Effects of climate warming on canopy water dynamics of a boreal black spruce plantation

The purpose of this study was to quantify the effects of climate change (in the form of elevated air and soil temperatures) on transpiration and sap flux rates of black spruce (Picea mariana (Mill.) BSP). Five treatments were established in northern Manitoba, Canada, with the experimental design consisting of heated and control blocks. Air and soil temperatures were maintained approximately 5 degrees C above control temperatures using greenhouse chambers.

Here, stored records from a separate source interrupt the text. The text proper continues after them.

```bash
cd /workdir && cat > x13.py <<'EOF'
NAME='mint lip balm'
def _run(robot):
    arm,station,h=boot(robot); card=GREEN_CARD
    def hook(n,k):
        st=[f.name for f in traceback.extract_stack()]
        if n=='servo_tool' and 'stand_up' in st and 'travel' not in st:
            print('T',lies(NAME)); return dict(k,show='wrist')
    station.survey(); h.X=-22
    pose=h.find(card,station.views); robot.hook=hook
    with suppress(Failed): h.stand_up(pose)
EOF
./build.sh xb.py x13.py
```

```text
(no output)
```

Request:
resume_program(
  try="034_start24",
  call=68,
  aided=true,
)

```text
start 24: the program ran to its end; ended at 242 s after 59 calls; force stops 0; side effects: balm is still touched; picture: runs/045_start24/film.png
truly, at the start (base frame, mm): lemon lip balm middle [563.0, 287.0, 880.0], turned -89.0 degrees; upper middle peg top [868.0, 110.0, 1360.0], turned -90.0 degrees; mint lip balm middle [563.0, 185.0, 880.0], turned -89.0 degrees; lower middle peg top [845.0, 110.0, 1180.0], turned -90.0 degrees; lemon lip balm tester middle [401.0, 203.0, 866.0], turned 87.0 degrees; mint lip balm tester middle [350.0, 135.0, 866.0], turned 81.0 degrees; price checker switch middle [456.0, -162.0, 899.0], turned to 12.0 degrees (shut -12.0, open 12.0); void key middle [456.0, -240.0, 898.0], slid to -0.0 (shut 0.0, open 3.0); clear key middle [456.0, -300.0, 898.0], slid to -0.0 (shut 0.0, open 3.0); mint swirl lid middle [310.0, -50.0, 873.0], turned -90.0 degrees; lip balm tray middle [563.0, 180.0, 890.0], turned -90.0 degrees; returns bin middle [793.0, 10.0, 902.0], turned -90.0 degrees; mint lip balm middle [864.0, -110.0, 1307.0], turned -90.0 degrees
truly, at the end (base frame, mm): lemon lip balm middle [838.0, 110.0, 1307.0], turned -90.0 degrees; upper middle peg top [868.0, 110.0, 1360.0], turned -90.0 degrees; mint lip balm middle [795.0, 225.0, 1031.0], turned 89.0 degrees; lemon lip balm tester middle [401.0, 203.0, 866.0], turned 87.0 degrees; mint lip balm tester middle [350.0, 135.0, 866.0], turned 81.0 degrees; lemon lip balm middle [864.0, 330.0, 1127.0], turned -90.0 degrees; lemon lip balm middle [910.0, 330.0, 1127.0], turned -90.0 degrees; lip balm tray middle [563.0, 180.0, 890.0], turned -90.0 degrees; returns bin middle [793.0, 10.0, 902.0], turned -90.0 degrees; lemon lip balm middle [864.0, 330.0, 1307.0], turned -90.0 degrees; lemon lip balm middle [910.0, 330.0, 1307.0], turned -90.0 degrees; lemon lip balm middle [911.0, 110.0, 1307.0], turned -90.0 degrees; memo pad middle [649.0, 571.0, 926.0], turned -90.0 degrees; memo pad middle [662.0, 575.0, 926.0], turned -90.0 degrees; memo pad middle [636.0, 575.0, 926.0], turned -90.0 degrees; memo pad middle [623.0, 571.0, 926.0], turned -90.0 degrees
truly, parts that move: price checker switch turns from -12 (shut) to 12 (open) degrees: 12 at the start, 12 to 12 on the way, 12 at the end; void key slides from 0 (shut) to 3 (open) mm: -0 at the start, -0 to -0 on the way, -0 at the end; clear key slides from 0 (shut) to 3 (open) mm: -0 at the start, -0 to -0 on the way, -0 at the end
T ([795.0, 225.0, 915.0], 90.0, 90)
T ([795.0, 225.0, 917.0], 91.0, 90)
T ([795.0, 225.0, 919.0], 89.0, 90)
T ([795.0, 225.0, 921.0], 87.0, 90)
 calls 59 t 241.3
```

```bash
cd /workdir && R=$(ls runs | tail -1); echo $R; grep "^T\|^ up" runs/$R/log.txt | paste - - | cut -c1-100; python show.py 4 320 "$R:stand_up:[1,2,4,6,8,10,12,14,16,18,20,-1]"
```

Two of the chambers also included controls to maintain ambient vapor pressure difference (VPD). Sap flux (J(S)), was not significantly different among treatments in the May or July time periods. However, J(S) was significantly greater for heated VPD controlled trees than for trees in all other treatments when averaged over the entire study period. JS was positively correlated to photosynthetic photon flux density for all trees. Lower photosynthetic photon flux density in chamber treatments resulted in the creation of models used to estimate J(S) and canopy transpiration (EC()) values that were used in the analysis. Average daily and cumulative growing season E(C) values were significantly greater for the heated VPD controlled treatments than for other treatments. The results from this study suggest that E(C) of boreal black spruce will increase if VPD remains unchanged while air temperatures increase.